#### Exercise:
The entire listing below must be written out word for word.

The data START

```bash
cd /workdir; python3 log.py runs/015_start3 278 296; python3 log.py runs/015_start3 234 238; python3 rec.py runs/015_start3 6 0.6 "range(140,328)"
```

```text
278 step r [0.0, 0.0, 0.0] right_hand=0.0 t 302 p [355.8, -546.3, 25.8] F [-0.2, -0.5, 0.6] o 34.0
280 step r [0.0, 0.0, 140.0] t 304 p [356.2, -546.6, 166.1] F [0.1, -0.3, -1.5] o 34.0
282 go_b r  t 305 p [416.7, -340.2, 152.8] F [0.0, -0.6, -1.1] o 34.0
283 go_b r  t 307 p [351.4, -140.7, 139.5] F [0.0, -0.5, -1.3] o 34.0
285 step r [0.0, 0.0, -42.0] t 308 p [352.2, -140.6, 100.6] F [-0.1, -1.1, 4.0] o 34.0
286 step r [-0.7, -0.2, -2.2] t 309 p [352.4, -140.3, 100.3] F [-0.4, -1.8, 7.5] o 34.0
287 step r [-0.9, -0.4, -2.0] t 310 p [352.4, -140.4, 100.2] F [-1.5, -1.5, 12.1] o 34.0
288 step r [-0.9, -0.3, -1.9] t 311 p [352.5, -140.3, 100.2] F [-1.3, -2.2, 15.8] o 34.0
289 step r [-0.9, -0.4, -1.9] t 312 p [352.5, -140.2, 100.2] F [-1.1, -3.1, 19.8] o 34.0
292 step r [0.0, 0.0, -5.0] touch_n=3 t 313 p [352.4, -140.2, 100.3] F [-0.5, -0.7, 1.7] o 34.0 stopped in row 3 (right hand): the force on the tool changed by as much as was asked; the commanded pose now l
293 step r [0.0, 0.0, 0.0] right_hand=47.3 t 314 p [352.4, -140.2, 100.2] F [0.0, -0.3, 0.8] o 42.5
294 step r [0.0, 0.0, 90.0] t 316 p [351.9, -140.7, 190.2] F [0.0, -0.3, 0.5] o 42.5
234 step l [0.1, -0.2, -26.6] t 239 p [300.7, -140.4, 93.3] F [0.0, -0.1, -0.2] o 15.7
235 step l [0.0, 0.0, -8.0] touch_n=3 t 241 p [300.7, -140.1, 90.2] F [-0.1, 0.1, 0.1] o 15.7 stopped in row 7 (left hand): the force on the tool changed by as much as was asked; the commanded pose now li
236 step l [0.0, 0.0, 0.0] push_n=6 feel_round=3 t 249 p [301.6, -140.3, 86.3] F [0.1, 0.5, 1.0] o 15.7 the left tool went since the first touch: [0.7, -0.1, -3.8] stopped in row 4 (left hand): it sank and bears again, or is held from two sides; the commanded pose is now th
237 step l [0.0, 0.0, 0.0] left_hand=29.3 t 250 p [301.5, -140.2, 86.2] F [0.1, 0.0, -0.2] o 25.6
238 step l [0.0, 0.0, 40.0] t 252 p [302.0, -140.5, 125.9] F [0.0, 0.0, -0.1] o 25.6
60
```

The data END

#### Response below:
```bash
cd /workdir; python3 log.py runs/015_start3 278 296; python3 log.py runs/015_start3 234 238; python3 rec.py runs/015_start3 6 0.6 "range(140,328)"
```

```text
278 step r [0.0, 0.0, 0.0] right_hand=0.0 t 302 p [355.8, -546.3, 25.8] F [-0.2, -0.5, 0.6] o 34.0
280 step r [0.0, 0.0, 140.0] t 304 p [356.2, -546.6, 166.1] F [0.1, -0.3, -1.5] o 34.0
282 go_b r  t 305 p [416.7, -340.2, 152.8] F [0.0, -0.6, -1.1] o 34.0
283 go_b r  t 307 p [351.4, -140.7, 139.5] F [0.0, -0.5, -1.3] o 34.0
285 step r [0.0, 0.0, -42.0] t 308 p [352.2, -140.6, 100.6] F [-0.1, -1.1, 4.0] o 34.0
286 step r [-0.7, -0.2, -2.2] t 309 p [352.4, -140.3, 100.3] F [-0.4, -1.8, 7.5] o 34.0
287 step r [-0.9, -0.4, -2.0] t 310 p [352.4, -140.4, 100.2] F [-1.5, -1.5, 12.1] o 34.0
288 step r [-0.9, -0.3, -1.9] t 311 p [352.5, -140.3, 100.2] F [-1.3, -2.2, 15.8] o 34.0
289 step r [-0.9, -0.4, -1.9] t 312 p [352.5, -140.2, 100.2] F [-1.1, -3.1, 19.8] o 34.0
292 step r [0.0, 0.0, -5.0] touch_n=3 t 313 p [352.4, -140.2, 100.3] F [-0.5, -0.7, 1.7] o 34.0 stopped in row 3 (right hand): the force on the tool changed by as much as was asked; the commanded pose now l
293 step r [0.0, 0.0, 0.0] right_hand=47.3 t 314 p [352.4, -140.2, 100.2] F [0.0, -0.3, 0.8] o 42.5
294 step r [0.0, 0.0, 90.0] t 316 p [351.9, -140.7, 190.2] F [0.0, -0.3, 0.5] o 42.5
234 step l [0.1, -0.2, -26.6] t 239 p [300.7, -140.4, 93.3] F [0.0, -0.1, -0.2] o 15.7
235 step l [0.0, 0.0, -8.0] touch_n=3 t 241 p [300.7, -140.1, 90.2] F [-0.1, 0.1, 0.1] o 15.7 stopped in row 7 (left hand): the force on the tool changed by as much as was asked; the commanded pose now li
236 step l [0.0, 0.0, 0.0] push_n=6 feel_round=3 t 249 p [301.6, -140.3, 86.3] F [0.1, 0.5, 1.0] o 15.7 the left tool went since the first touch: [0.7, -0.1, -3.8] stopped in row 4 (left hand): it sank and bears again, or is held from two sides; the commanded pose is now th
237 step l [0.0, 0.0, 0.0] left_hand=29.3 t 250 p [301.5, -140.2, 86.2] F [0.1, 0.0, -0.2] o 25.6
238 step l [0.0, 0.0, 40.0] t 252 p [302.0, -140.5, 125.9] F [0.0, 0.0, -0.1] o 25.6
60
```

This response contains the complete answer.